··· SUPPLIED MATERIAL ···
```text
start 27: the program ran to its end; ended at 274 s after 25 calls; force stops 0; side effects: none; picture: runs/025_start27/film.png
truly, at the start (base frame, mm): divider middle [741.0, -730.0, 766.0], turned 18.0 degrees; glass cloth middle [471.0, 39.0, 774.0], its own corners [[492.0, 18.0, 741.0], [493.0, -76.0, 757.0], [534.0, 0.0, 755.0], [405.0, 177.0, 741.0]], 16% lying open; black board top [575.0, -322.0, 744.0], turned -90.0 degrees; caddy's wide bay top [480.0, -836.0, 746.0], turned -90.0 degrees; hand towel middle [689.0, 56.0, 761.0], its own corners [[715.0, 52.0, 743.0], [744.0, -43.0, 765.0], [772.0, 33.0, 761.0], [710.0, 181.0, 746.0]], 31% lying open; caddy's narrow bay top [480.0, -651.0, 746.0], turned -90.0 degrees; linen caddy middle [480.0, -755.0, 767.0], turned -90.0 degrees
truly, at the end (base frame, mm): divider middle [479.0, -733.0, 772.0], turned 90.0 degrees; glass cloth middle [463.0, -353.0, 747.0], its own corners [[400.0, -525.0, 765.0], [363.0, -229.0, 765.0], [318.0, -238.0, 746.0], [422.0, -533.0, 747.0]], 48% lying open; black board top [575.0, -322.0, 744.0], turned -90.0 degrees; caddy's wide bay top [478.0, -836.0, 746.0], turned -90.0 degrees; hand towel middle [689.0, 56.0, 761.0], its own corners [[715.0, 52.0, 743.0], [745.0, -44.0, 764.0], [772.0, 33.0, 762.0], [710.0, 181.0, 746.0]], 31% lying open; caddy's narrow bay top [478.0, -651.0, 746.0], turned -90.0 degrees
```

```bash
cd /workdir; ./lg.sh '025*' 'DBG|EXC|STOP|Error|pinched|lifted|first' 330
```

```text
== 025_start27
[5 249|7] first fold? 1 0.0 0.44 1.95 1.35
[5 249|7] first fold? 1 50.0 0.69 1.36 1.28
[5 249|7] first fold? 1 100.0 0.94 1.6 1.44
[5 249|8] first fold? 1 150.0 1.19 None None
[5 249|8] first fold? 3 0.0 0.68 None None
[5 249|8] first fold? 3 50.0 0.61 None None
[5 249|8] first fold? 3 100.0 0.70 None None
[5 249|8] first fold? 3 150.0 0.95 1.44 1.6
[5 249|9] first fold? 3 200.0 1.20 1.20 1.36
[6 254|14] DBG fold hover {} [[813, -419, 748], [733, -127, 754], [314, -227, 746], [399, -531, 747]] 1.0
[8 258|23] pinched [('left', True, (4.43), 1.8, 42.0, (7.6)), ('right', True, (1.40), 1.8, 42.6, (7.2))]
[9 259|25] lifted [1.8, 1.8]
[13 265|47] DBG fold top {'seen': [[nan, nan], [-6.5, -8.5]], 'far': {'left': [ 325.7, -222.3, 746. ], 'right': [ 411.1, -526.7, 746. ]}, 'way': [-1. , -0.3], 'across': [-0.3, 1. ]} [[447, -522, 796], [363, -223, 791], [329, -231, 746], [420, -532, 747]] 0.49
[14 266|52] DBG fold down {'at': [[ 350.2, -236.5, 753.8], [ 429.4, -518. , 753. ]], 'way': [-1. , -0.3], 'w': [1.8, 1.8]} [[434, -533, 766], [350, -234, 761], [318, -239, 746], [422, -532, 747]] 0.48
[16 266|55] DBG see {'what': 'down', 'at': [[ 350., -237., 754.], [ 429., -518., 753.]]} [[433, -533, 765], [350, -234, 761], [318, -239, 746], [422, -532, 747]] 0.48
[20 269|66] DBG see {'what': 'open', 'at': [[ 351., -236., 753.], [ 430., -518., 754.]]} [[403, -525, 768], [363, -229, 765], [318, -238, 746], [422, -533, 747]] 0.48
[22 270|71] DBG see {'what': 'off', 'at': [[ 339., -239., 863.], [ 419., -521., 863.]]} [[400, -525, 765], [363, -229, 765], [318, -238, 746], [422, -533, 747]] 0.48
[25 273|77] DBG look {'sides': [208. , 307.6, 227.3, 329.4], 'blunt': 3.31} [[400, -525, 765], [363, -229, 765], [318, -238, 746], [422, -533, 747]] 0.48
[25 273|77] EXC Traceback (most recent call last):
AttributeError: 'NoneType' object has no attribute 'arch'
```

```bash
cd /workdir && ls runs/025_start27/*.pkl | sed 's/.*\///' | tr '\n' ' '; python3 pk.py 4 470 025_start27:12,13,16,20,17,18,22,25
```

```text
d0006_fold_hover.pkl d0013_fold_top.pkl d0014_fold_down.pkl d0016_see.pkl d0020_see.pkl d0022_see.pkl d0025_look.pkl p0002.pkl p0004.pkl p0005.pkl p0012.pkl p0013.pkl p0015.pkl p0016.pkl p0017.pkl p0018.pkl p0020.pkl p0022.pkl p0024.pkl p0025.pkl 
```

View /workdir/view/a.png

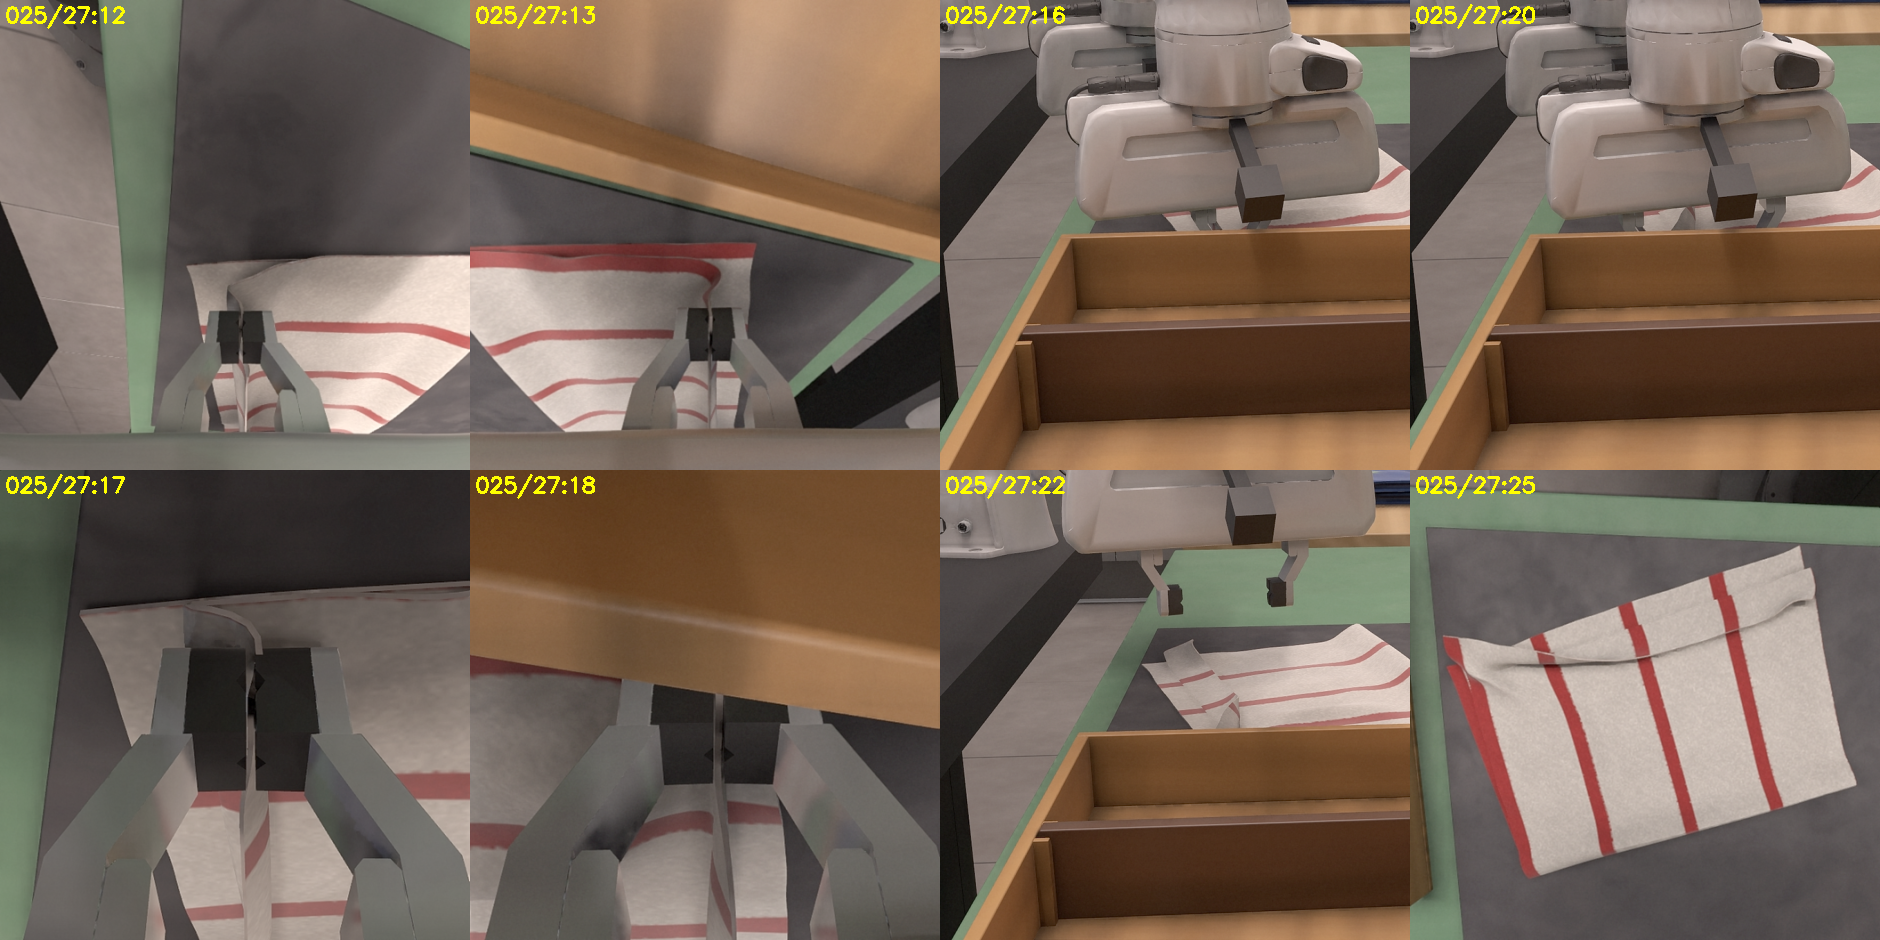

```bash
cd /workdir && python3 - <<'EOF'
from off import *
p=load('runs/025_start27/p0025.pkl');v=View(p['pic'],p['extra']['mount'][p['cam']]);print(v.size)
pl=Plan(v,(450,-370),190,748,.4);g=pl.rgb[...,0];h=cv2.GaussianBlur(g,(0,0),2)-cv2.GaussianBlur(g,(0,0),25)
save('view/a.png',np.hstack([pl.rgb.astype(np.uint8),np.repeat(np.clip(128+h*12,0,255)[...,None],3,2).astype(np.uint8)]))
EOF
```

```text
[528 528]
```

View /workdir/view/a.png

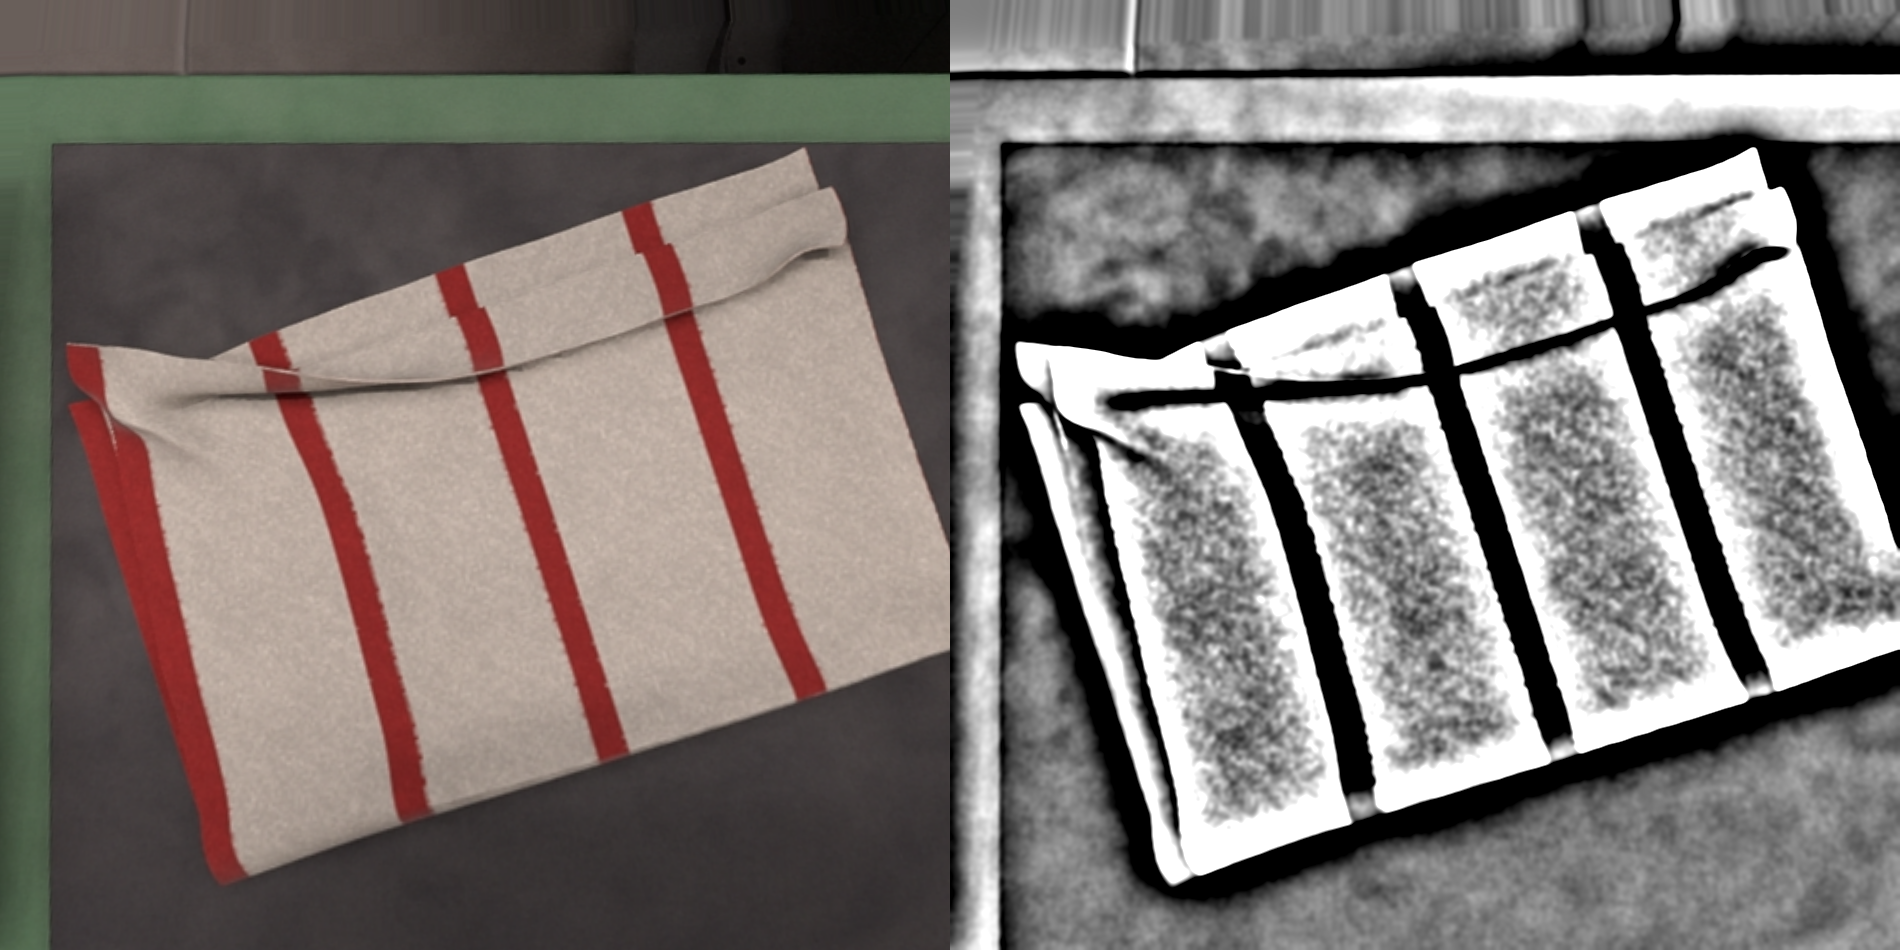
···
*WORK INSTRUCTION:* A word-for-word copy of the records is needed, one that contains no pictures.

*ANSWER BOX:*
```text
start 27: the program ran to its end; ended at 274 s after 25 calls; force stops 0; side effects: none; picture: runs/025_start27/film.png
truly, at the start (base frame, mm): divider middle [741.0, -730.0, 766.0], turned 18.0 degrees; glass cloth middle [471.0, 39.0, 774.0], its own corners [[492.0, 18.0, 741.0], [493.0, -76.0, 757.0], [534.0, 0.0, 755.0], [405.0, 177.0, 741.0]], 16% lying open; black board top [575.0, -322.0, 744.0], turned -90.0 degrees; caddy's wide bay top [480.0, -836.0, 746.0], turned -90.0 degrees; hand towel middle [689.0, 56.0, 761.0], its own corners [[715.0, 52.0, 743.0], [744.0, -43.0, 765.0], [772.0, 33.0, 761.0], [710.0, 181.0, 746.0]], 31% lying open; caddy's narrow bay top [480.0, -651.0, 746.0], turned -90.0 degrees; linen caddy middle [480.0, -755.0, 767.0], turned -90.0 degrees
truly, at the end (base frame, mm): divider middle [479.0, -733.0, 772.0], turned 90.0 degrees; glass cloth middle [463.0, -353.0, 747.0], its own corners [[400.0, -525.0, 765.0], [363.0, -229.0, 765.0], [318.0, -238.0, 746.0], [422.0, -533.0, 747.0]], 48% lying open; black board top [575.0, -322.0, 744.0], turned -90.0 degrees; caddy's wide bay top [478.0, -836.0, 746.0], turned -90.0 degrees; hand towel middle [689.0, 56.0, 761.0], its own corners [[715.0, 52.0, 743.0], [745.0, -44.0, 764.0], [772.0, 33.0, 762.0], [710.0, 181.0, 746.0]], 31% lying open; caddy's narrow bay top [478.0, -651.0, 746.0], turned -90.0 degrees
```

```bash
cd /workdir; ./lg.sh '025*' 'DBG|EXC|STOP|Error|pinched|lifted|first' 330
```

```text
== 025_start27
[5 249|7] first fold? 1 0.0 0.44 1.95 1.35
[5 249|7] first fold? 1 50.0 0.69 1.36 1.28
[5 249|7] first fold? 1 100.0 0.94 1.6 1.44
[5 249|8] first fold? 1 150.0 1.19 None None
[5 249|8] first fold? 3 0.0 0.68 None None
[5 249|8] first fold? 3 50.0 0.61 None None
[5 249|8] first fold? 3 100.0 0.70 None None
[5 249|8] first fold? 3 150.0 0.95 1.44 1.6
[5 249|9] first fold? 3 200.0 1.20 1.20 1.36
[6 254|14] DBG fold hover {} [[813, -419, 748], [733, -127, 754], [314, -227, 746], [399, -531, 747]] 1.0
[8 258|23] pinched [('left', True, (4.43), 1.8, 42.0, (7.6)), ('right', True, (1.40), 1.8, 42.6, (7.2))]
[9 259|25] lifted [1.8, 1.8]
[13 265|47] DBG fold top {'seen': [[nan, nan], [-6.5, -8.5]], 'far': {'left': [ 325.7, -222.3, 746. ], 'right': [ 411.1, -526.7, 746. ]}, 'way': [-1. , -0.3], 'across': [-0.3, 1. ]} [[447, -522, 796], [363, -223, 791], [329, -231, 746], [420, -532, 747]] 0.49
[14 266|52] DBG fold down {'at': [[ 350.2, -236.5, 753.8], [ 429.4, -518. , 753. ]], 'way': [-1. , -0.3], 'w': [1.8, 1.8]} [[434, -533, 766], [350, -234, 761], [318, -239, 746], [422, -532, 747]] 0.48
[16 266|55] DBG see {'what': 'down', 'at': [[ 350., -237., 754.], [ 429., -518., 753.]]} [[433, -533, 765], [350, -234, 761], [318, -239, 746], [422, -532, 747]] 0.48
[20 269|66] DBG see {'what': 'open', 'at': [[ 351., -236., 753.], [ 430., -518., 754.]]} [[403, -525, 768], [363, -229, 765], [318, -238, 746], [422, -533, 747]] 0.48
[22 270|71] DBG see {'what': 'off', 'at': [[ 339., -239., 863.], [ 419., -521., 863.]]} [[400, -525, 765], [363, -229, 765], [318, -238, 746], [422, -533, 747]] 0.48
[25 273|77] DBG look {'sides': [208. , 307.6, 227.3, 329.4], 'blunt': 3.31} [[400, -525, 765], [363, -229, 765], [318, -238, 746], [422, -533, 747]] 0.48
[25 273|77] EXC Traceback (most recent call last):
AttributeError: 'NoneType' object has no attribute 'arch'
```

```bash
cd /workdir && ls runs/025_start27/*.pkl | sed 's/.*\///' | tr '\n' ' '; python3 pk.py 4 470 025_start27:12,13,16,20,17,18,22,25
```

```text
d0006_fold_hover.pkl d0013_fold_top.pkl d0014_fold_down.pkl d0016_see.pkl d0020_see.pkl d0022_see.pkl d0025_look.pkl p0002.pkl p0004.pkl p0005.pkl p0012.pkl p0013.pkl p0015.pkl p0016.pkl p0017.pkl p0018.pkl p0020.pkl p0022.pkl p0024.pkl p0025.pkl 
```

View /workdir/view/a.png


```bash
cd /workdir && python3 - <<'EOF'
from off import *
p=load('runs/025_start27/p0025.pkl');v=View(p['pic'],p['extra']['mount'][p['cam']]);print(v.size)
pl=Plan(v,(450,-370),190,748,.4);g=pl.rgb[...,0];h=cv2.GaussianBlur(g,(0,0),2)-cv2.GaussianBlur(g,(0,0),25)
save('view/a.png',np.hstack([pl.rgb.astype(np.uint8),np.repeat(np.clip(128+h*12,0,255)[...,None],3,2).astype(np.uint8)]))
EOF
```

```text
[528 528]
```

View /workdir/view/a.png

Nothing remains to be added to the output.